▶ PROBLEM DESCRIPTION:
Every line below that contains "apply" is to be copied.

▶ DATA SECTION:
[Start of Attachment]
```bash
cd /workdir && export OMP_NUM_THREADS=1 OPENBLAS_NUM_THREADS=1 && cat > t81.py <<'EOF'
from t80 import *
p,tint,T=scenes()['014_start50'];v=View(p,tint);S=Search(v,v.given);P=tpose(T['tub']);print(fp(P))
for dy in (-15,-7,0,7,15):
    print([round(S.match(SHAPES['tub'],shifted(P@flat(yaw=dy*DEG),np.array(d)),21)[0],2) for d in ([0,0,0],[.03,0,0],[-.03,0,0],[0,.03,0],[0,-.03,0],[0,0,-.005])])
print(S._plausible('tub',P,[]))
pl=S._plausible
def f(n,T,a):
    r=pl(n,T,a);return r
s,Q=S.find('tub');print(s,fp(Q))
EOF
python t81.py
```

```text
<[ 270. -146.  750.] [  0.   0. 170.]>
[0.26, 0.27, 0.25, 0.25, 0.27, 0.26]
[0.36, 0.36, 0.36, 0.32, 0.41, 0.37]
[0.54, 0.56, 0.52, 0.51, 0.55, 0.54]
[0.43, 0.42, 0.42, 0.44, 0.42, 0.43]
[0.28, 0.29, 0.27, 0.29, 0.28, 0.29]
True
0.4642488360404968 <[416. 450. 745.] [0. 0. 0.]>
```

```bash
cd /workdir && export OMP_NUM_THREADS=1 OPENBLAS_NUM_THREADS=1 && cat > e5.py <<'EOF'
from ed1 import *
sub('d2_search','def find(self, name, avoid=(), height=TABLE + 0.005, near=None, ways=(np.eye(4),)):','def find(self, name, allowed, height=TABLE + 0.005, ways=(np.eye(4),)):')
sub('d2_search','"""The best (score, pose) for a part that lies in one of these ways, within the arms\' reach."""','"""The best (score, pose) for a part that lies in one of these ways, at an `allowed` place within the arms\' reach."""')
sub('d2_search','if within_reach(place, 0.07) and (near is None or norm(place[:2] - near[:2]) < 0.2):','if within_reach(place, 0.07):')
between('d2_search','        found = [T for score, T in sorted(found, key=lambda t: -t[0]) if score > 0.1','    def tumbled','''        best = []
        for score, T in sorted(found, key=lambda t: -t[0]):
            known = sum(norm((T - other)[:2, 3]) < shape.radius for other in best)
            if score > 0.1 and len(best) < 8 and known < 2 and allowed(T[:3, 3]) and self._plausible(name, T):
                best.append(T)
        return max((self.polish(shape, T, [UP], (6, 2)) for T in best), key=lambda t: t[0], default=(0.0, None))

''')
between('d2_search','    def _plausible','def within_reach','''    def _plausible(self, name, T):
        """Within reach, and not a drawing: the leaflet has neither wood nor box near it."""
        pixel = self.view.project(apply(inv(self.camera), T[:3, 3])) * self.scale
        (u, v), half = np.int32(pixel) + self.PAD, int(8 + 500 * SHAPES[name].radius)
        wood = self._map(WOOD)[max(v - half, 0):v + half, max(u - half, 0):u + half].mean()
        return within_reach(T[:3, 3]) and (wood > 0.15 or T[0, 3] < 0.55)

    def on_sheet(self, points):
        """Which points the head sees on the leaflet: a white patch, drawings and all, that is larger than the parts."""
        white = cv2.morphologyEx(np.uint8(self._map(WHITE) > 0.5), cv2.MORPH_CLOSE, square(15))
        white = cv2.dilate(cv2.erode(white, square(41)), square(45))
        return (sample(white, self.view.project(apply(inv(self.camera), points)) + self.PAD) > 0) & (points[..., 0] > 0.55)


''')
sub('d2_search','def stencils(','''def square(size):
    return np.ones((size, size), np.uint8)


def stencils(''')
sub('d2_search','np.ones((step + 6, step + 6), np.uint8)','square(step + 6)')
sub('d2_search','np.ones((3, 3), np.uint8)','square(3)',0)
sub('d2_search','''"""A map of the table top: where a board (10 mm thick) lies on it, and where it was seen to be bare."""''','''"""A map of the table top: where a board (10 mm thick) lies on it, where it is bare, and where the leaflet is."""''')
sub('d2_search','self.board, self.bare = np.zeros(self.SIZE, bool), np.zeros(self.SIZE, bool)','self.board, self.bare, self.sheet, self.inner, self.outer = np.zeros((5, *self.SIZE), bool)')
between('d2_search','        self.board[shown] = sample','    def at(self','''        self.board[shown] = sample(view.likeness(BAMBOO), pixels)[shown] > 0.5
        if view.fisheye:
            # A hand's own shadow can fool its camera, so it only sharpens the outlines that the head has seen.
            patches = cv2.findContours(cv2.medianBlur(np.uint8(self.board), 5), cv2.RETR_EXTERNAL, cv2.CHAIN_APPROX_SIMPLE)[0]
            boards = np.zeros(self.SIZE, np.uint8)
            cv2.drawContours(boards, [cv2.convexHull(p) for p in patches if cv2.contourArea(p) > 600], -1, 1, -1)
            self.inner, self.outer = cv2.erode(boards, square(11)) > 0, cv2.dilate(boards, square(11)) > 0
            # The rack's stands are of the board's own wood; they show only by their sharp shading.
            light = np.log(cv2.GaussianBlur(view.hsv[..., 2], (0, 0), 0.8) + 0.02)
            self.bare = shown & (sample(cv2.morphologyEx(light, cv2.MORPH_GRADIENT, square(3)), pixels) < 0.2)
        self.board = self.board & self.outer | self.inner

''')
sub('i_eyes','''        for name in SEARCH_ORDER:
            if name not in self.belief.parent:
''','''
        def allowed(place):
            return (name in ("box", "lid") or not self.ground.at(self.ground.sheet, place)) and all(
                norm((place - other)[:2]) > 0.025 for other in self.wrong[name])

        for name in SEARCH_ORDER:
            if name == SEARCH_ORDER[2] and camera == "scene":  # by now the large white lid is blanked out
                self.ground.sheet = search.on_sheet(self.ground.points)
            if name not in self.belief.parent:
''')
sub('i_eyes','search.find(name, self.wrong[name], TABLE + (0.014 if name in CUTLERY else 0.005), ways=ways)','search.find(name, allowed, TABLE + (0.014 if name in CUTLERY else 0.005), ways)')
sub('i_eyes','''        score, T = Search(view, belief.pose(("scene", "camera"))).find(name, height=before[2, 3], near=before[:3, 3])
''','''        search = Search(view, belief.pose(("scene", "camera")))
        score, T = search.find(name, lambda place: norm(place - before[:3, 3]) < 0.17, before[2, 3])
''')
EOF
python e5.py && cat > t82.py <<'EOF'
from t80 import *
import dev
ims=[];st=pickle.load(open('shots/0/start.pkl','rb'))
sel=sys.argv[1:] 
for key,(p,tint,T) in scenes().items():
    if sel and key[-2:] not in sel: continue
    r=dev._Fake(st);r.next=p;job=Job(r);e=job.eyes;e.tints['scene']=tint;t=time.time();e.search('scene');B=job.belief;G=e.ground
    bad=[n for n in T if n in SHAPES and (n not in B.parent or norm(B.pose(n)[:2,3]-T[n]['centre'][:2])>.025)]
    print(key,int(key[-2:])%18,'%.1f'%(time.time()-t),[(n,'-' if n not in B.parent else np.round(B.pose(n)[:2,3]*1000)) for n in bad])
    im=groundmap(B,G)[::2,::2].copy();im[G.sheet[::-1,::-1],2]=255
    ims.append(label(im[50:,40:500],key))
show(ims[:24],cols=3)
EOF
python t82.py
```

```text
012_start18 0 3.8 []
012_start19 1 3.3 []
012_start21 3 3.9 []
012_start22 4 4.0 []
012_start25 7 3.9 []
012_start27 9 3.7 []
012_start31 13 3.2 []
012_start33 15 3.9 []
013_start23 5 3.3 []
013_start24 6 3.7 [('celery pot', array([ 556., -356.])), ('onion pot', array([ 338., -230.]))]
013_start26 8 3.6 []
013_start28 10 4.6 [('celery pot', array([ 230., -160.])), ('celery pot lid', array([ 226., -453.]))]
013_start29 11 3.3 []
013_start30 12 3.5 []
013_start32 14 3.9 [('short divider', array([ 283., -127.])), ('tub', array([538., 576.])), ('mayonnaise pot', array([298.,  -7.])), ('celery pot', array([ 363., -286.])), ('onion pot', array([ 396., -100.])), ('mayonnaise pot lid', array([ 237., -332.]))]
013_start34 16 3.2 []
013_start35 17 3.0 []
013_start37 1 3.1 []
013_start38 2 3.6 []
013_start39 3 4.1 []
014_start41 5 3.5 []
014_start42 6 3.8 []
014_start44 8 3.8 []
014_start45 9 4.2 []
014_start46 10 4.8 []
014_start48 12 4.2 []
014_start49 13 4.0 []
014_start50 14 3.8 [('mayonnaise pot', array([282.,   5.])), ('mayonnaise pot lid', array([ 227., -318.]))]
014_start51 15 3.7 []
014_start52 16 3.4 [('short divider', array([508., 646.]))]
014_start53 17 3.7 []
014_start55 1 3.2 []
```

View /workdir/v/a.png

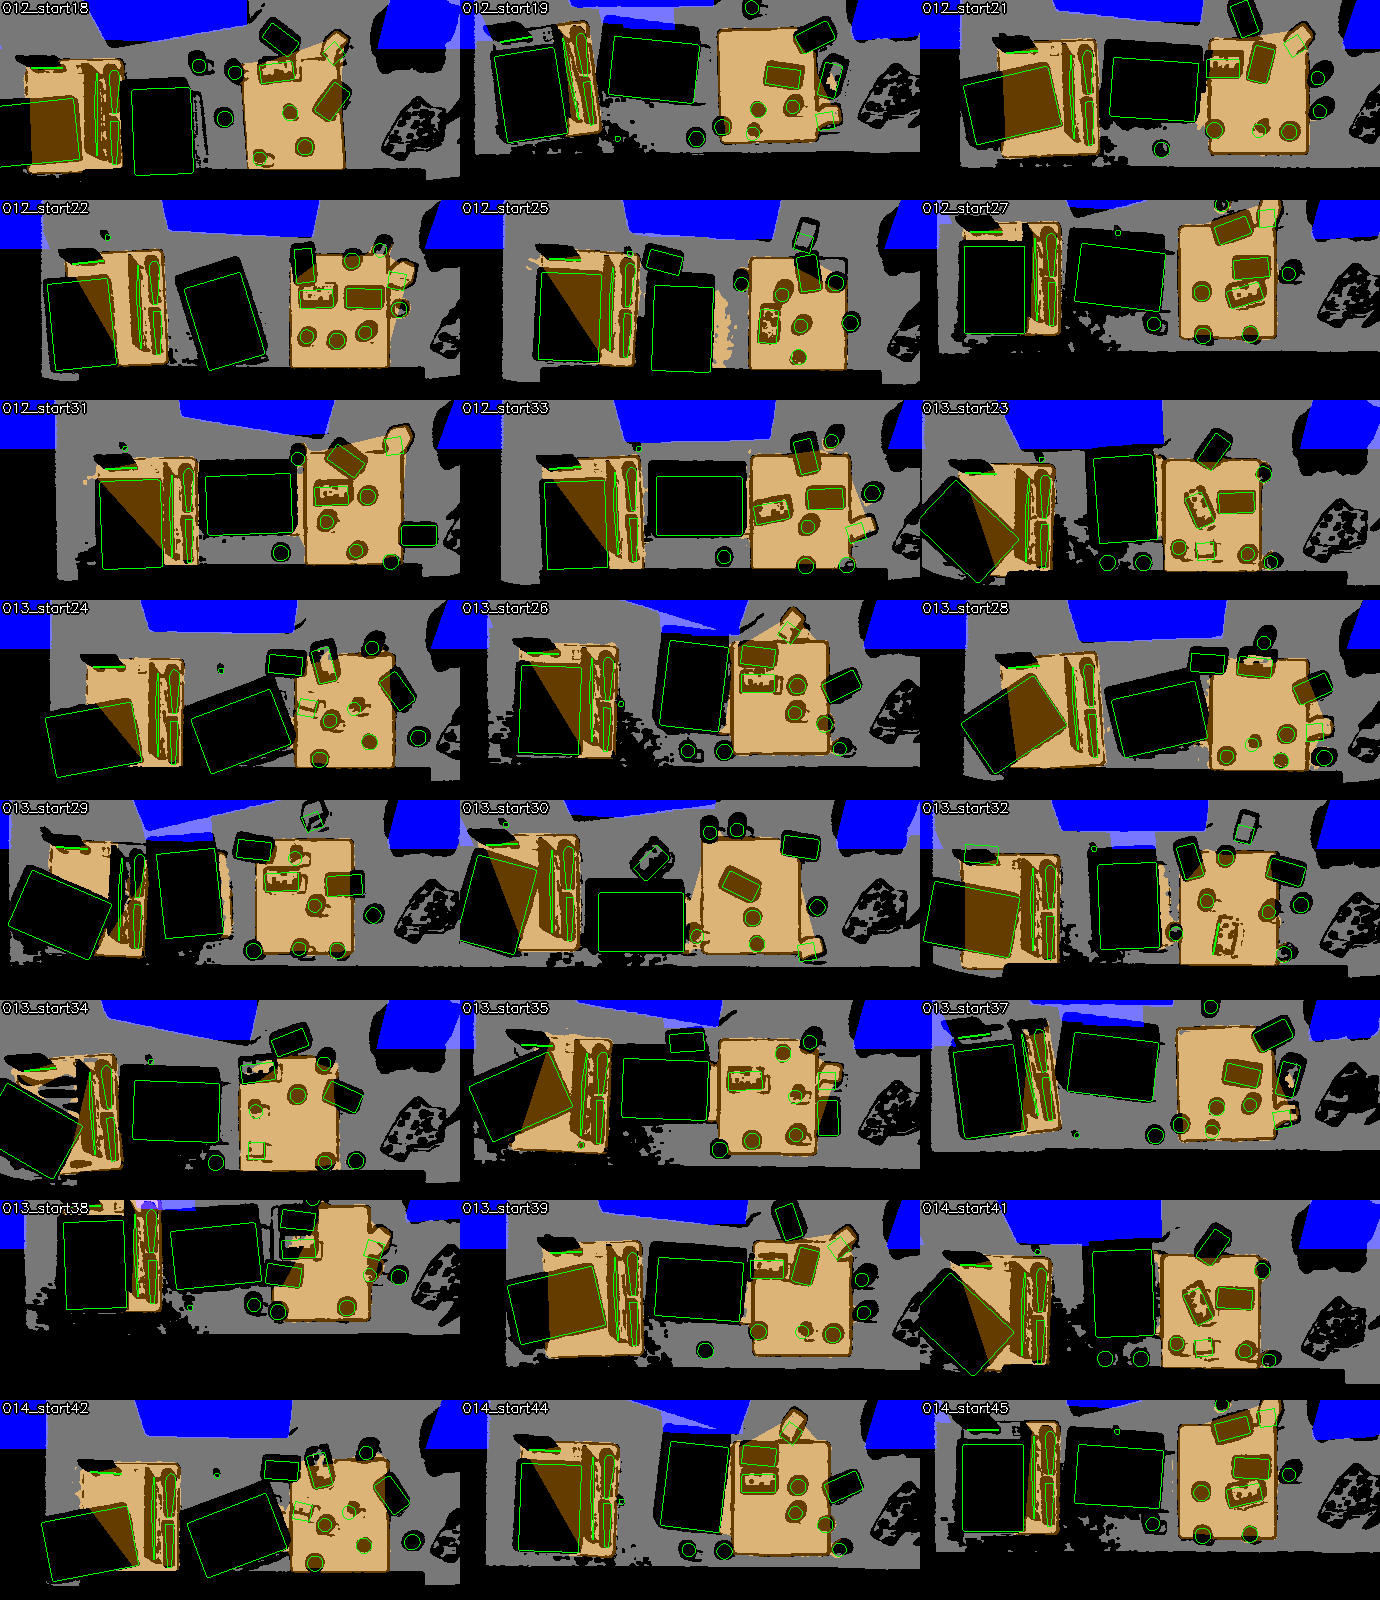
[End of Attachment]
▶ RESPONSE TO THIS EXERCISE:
        pixel = self.view.project(apply(inv(self.camera), T[:3, 3])) * self.scale
        return (sample(white, self.view.project(apply(inv(self.camera), points)) + self.PAD) > 0) & (points[..., 0] > 0.55)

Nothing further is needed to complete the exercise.